Why Brand Touchpoints Matter
It's about building customer connections
Each connection to a brand builds and reinforces the customer's experience of a product or company. Brand loyalty is built on a continuing series of positive customer experiences that continue to fulfill the needs and aspirations of customers. Whether it's the fanatical Trader Joe's customer who loves the products and prices, or the loyal Apple customers who love their iPhones and Macbooks, a company wants customers to feel loyalty to the brand through fresh, positive brand experiences.
This is where brand touchpoints are essential as small, persistent creators of customer experiences that renew and reinforce a customer's positive connection to the brand. Each interaction becomes part of the entire experience of the brand, from shopping to purchase to use of the product.
The Brand Platform — The Foundation of Touchpoints
The core of a brand lies in key messages of the brand platform, the three to five statements that represent the cornerstones of the brand. Identifying these can allow marketers and management to define the aspects of their business that connect to the concerns of customers. This is where defining and developing touchpoints are critical to continuing customer relationships.
Once a clear position is defined a brand can effectively target specific market segments, go after those customers and build loyalty through touchpoints.
Create Tangible Connections to Consumers
Every step in your business process contains a number of touchpoints where the customer comes in contact with your brand. Your ultimate goal is to have each touchpoint reinforce and fulfill your brand promise.
This is where developing a map that links consumer touchpoint experiences that reinforce the brand is essential even for the smallest company to connect customers back to the brand experience.
Define the Most Important Touchpoints
Not all brands are the same-aspects of the brand experience vary because of the nature of the product and how it's delivered to consumers.
The website for Amazon, for example is an essential touchpoint for the consumer shopping experience-virtually all shopping experiences, choices and selections are made there. This is true for most ecommerce sites. The brand lives in the shopping experience so each page, button, offer and purchase is a touchpoint. The single largest area where most ecommerce brands lose customers (up to 85%) is the check out process. Those key pages create loyalty for customers, who want a simple and straightforward experience.
Touchpoints for other brands include packaging; remember the Tropicana fiasco where the company forged ahead with a redesign that dropped the orange with the straw, thus losing millions in sales? Other touchpoints include everything from the actual package design and product experience to customer service, the logo, store colors, and taste and smell for fast food restaurants. The shopping experience and signage at Trader Joes, reinforced down to the goofy 19th century illustrations on the product packaging, bags and Fearless Flyer — all aggregate to create a sense of Trader Joe's as delivering good stuff in a personal, caring environment that respects the customer.
The point is to paint a picture that leads customers to an internal concept of the brand.

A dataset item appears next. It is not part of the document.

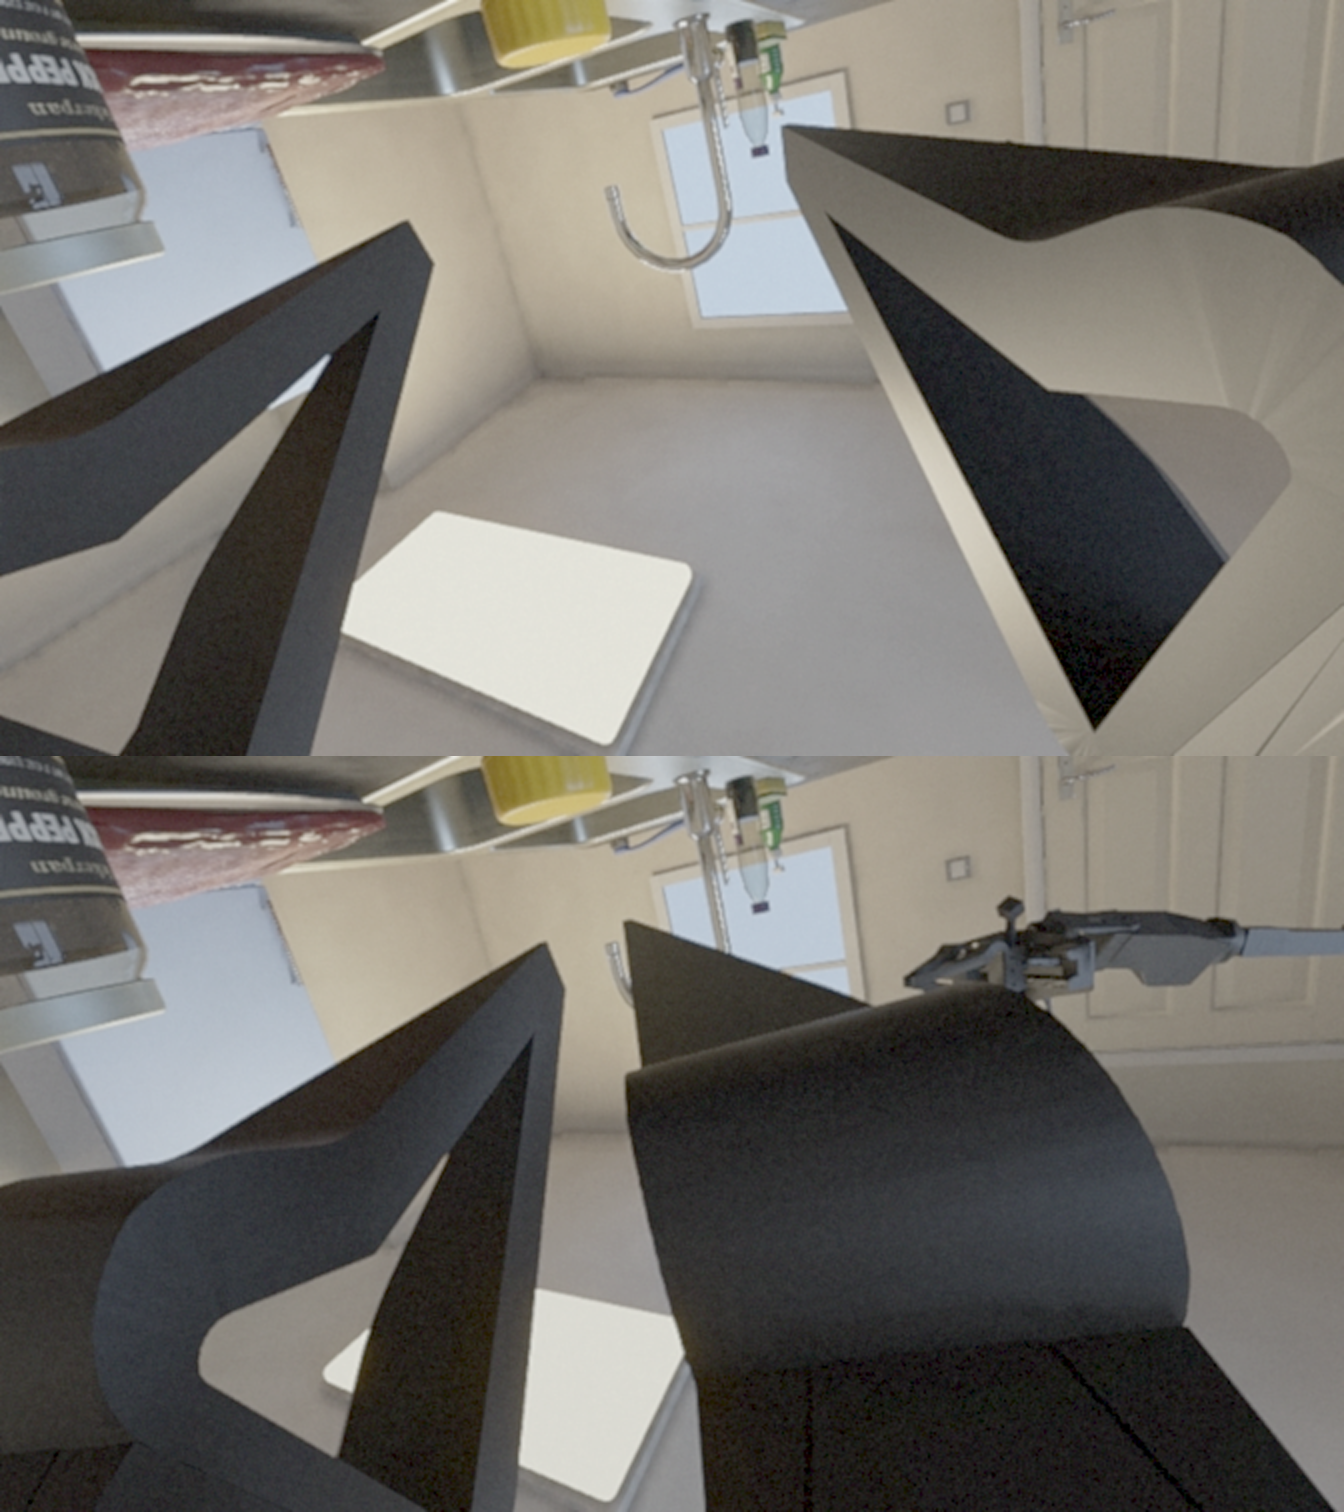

Building this map can create a clear reinforcing experience that separates your brand from others.
Reinforcing Brand Experiences
To determine the touchpoints driving your customers' overall experience, you can use a wide array of techniques, ranging from quantitative research to organizational knowledge and history. The methods you use will depend on the complexity of your products, commercial processes, and your existing knowledge base.
Consumers are looking for the clues that tell them they made the right choices. How you map and present customer touchpoints will build that loyalty over time. The use of Twitter, Facebook, Yelp and other online media also builds a connection to the brand as others define and describe their brand experiences.
It's important to identify which experiences don't align with positive customer touchpoints. Review what does not fit with your brand and make conscious choices for changing or removing these areas.
The At-A-Glance Effect and Why It's so Important
Lastly, the most important aspect of touchpoints is the at-a-glance effect. As mentioned in Malcolm Gladwell's book Blink we have subliminal intelligence through visual clues that we are making the right choices. The simple yellow of French's mustard, the use of blue chips on Jet Blue, the simple Apple logo (white, black or silver), are all subtle connections back to the brand and our positive experiences.
Listen and Repeat
Creating a consistent plan to manage your touchpoints is essential. And what's even more important is paying attention to what touchpoints really matter to customers. Every product or service you bring to market yields a customer experience. Are you creating the experiences you intend? Does that experience fulfill the promise you've made to the consumer? Mapping out a consistent and focused approach to building your brand touchpoints will reinforce the positive and successful experience of your brand.